Una specie, cioè, di ordinato contenitore e classificatore di quel flusso di memoria, l'elaborazione intellettuale del precipizio, l'apollineo versus il dionisiaco in fondo, che ci consente di capire e di traghettare tra la sponda della nascita e lo Stige che ci attende.
Lo stesso percorso drammaturgico appare come un attraversamento dentro ai confini della scena che lo contengono e gli danno senso e profondità, mentre l'onirico protagonista della narrazione si trascina il suo doppio, la sua eco, che sembra riproporlo integro ma ribaltato.
Molto interessante al riguardo la scelta di utilizzare per i movimenti una sedia doppia, a metà tra la barella e lo strumento di tortura, un oggetto che con gli altri pochi che riempiono la scena subisce continue e inesorabili trasformazioni, specchio del girovagare del protagonista.
Danio Manfredini manipola con sapienza il suo corpo e i segni della sua espressività e, attraversando sintassi psicotiche, raggiunge una rara bellezza espressiva che ci ricorda il teatro “No” per la sua capacità di manipolare la percezione del pubblico.

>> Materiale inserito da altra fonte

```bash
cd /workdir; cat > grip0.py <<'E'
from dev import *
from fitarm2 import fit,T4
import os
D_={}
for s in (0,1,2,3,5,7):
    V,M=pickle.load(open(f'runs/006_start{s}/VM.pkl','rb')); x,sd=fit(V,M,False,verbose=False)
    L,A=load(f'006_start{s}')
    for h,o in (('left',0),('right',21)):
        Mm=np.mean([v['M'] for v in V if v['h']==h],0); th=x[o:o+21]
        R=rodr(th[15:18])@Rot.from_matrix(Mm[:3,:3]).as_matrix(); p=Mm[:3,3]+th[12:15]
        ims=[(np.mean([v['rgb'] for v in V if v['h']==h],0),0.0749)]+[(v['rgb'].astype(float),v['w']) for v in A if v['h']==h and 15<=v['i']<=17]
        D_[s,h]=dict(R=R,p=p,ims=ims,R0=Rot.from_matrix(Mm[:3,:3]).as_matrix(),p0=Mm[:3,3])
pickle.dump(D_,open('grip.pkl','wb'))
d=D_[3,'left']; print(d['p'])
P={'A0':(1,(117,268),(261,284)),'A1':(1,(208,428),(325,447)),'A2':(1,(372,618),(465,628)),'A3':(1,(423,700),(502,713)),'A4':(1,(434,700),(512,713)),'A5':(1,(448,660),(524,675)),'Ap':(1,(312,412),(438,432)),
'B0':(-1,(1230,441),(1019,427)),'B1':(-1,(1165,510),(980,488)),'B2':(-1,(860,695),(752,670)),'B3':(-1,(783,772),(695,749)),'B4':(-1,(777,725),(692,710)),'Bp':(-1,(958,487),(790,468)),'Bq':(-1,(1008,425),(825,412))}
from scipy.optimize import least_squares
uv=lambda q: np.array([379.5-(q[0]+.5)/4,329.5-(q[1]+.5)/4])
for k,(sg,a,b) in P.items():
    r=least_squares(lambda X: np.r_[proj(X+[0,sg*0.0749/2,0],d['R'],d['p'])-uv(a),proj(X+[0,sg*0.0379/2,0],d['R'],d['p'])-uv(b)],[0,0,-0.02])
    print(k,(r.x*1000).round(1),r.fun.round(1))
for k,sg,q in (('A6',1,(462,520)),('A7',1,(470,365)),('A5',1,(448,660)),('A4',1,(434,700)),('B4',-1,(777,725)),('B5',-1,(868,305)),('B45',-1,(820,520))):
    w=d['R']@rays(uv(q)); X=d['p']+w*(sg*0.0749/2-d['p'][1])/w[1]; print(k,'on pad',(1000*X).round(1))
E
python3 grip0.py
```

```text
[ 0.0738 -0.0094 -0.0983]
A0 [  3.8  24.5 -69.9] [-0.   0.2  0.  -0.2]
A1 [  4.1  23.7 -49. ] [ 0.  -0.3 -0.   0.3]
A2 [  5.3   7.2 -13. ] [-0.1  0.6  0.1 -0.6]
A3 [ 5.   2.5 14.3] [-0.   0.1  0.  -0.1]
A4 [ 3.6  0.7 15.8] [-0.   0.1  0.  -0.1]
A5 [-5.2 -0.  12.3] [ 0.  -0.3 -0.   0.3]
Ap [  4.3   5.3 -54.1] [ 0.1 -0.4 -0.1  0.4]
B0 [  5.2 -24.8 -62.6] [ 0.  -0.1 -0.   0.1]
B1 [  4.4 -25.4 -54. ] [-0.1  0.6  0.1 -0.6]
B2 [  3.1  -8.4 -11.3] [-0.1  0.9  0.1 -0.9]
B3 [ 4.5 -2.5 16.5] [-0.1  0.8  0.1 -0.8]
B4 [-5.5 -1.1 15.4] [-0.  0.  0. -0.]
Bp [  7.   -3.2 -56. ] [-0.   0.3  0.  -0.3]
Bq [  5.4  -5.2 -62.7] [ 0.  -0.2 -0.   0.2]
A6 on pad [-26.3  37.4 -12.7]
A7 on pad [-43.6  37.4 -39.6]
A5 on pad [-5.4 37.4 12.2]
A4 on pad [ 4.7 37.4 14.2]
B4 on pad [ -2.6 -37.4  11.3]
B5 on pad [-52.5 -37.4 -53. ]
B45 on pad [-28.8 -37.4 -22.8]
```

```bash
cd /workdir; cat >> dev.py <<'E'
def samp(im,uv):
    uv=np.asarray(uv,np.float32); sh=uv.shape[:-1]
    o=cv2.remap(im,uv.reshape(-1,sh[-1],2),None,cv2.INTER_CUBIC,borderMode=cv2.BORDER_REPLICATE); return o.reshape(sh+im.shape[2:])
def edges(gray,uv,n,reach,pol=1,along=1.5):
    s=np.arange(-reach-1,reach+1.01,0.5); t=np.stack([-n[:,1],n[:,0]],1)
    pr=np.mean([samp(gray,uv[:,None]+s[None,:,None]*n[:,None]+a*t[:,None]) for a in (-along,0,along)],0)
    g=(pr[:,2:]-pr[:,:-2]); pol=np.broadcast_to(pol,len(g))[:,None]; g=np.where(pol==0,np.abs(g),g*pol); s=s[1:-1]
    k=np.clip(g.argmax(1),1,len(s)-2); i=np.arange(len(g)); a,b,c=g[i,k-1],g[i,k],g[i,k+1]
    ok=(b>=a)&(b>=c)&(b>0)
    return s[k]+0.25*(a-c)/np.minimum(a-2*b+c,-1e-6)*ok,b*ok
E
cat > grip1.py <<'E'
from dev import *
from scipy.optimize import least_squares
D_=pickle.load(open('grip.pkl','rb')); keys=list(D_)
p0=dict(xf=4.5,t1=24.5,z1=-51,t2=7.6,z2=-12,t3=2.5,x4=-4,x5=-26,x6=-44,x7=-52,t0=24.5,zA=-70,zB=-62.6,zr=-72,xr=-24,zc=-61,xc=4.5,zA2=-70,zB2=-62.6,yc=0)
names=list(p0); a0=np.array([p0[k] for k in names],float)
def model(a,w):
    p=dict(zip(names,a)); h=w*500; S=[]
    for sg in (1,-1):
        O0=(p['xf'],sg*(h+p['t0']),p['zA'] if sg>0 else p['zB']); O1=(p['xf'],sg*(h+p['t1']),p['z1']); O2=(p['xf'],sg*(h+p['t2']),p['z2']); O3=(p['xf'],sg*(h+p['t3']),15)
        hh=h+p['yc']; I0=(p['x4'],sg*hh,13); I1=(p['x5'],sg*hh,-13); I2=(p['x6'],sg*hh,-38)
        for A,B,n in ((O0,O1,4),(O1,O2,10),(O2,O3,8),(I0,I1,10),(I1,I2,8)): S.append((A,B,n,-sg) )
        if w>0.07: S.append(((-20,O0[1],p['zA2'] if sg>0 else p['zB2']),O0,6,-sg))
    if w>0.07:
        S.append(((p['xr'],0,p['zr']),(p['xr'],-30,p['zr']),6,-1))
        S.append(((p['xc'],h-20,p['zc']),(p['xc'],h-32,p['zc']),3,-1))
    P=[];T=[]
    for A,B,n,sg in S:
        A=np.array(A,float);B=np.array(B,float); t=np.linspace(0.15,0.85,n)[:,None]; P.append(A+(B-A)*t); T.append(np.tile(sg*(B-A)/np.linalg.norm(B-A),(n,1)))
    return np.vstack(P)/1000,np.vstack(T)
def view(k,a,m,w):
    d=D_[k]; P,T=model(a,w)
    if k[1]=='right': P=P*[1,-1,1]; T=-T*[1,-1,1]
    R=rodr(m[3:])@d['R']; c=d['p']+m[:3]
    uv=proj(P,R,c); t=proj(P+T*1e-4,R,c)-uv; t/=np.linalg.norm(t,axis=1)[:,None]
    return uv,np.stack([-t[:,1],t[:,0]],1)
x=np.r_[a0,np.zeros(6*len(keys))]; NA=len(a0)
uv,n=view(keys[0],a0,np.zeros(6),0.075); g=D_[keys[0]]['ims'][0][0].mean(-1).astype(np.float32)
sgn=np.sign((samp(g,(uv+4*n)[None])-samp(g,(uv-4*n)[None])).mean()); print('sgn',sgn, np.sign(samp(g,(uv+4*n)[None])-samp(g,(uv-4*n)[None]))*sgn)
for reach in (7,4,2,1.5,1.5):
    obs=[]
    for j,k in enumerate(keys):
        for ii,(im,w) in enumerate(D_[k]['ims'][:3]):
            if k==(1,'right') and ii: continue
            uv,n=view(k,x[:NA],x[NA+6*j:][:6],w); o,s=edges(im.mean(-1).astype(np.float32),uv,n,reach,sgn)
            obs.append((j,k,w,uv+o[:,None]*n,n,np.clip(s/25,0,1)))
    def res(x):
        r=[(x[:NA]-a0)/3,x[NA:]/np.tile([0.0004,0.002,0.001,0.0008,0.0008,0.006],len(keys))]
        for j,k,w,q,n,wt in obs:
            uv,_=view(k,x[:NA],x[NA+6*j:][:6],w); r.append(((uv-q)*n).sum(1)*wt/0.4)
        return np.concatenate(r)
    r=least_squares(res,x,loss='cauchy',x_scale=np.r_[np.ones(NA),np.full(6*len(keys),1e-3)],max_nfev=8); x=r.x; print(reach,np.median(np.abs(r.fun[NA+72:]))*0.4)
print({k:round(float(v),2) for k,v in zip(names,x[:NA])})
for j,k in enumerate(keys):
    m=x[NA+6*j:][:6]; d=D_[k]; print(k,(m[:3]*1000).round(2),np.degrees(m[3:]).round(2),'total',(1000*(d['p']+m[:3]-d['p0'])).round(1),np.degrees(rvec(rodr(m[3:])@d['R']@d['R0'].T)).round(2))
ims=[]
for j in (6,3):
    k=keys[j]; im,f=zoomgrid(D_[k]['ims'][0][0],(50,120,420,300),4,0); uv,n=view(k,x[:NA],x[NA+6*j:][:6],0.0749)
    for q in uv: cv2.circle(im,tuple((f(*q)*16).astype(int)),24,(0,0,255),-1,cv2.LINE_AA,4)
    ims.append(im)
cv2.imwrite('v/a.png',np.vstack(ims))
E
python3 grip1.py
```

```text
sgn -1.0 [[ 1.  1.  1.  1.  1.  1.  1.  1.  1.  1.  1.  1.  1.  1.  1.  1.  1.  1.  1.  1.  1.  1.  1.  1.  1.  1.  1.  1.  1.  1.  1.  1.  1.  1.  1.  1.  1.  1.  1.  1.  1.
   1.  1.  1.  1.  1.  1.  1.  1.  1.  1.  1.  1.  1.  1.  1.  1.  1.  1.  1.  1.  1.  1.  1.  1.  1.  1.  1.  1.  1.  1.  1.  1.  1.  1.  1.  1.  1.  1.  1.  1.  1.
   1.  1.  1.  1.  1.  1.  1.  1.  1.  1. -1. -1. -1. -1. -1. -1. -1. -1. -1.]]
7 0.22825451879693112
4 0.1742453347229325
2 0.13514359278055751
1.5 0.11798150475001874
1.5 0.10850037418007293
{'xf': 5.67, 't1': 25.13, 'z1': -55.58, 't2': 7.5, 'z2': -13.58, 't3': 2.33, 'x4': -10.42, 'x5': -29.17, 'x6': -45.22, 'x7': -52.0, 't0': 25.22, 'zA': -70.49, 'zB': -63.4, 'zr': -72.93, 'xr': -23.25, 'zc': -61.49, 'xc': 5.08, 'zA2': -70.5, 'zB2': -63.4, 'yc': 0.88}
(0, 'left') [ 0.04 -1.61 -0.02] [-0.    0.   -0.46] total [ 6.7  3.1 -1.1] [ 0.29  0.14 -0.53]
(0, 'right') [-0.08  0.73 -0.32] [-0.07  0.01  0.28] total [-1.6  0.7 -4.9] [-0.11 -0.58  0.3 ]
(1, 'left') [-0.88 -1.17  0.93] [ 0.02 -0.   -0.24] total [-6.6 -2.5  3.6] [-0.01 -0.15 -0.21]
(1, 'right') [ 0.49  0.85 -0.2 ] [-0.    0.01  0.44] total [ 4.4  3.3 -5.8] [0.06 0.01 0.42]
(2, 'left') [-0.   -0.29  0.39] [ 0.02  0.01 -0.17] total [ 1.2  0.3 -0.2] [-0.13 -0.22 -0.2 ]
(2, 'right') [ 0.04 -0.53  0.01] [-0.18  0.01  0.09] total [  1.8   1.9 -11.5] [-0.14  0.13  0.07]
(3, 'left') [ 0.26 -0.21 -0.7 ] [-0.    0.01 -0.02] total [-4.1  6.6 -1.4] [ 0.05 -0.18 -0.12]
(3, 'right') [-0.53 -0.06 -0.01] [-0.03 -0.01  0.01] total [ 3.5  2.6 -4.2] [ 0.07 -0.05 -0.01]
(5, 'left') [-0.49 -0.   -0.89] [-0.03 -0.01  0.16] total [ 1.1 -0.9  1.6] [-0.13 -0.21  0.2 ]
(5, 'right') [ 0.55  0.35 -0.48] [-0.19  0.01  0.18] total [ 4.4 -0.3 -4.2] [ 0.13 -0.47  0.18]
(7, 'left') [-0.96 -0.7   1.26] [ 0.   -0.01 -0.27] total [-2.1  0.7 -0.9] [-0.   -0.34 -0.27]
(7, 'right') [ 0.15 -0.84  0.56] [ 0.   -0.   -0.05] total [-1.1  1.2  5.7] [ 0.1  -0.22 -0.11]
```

È infatti sorprendente la capacità di Manfredini di esprimere con piccolissimi slittamenti segnici e sintattici i diversi contesti temporali e esistenziali della narrazione; basta una semplice parrucca per trasformarlo e trasformarci.
È uno spettacolo breve ma profondo, ove l'angoscia dell'esistere è elaborata in espressione drammaturgica che consente a quell'angoscia di chiarirsi e di indicare una strada verso la morte da condividere con sé stessi.
Di e con Danio Manfredini, ha collaborato all'allestimento Vincenzo Del Prete. Assistente alla Regia Lucia Manghi.
Un esordio convincente per una stagione di FuoriLuogo che si preannuncia molto interessante da condividere. Il 26 e 27 Ottobre al Dialma Ruggero di La Spezia. Teatro pieno e molti applausi.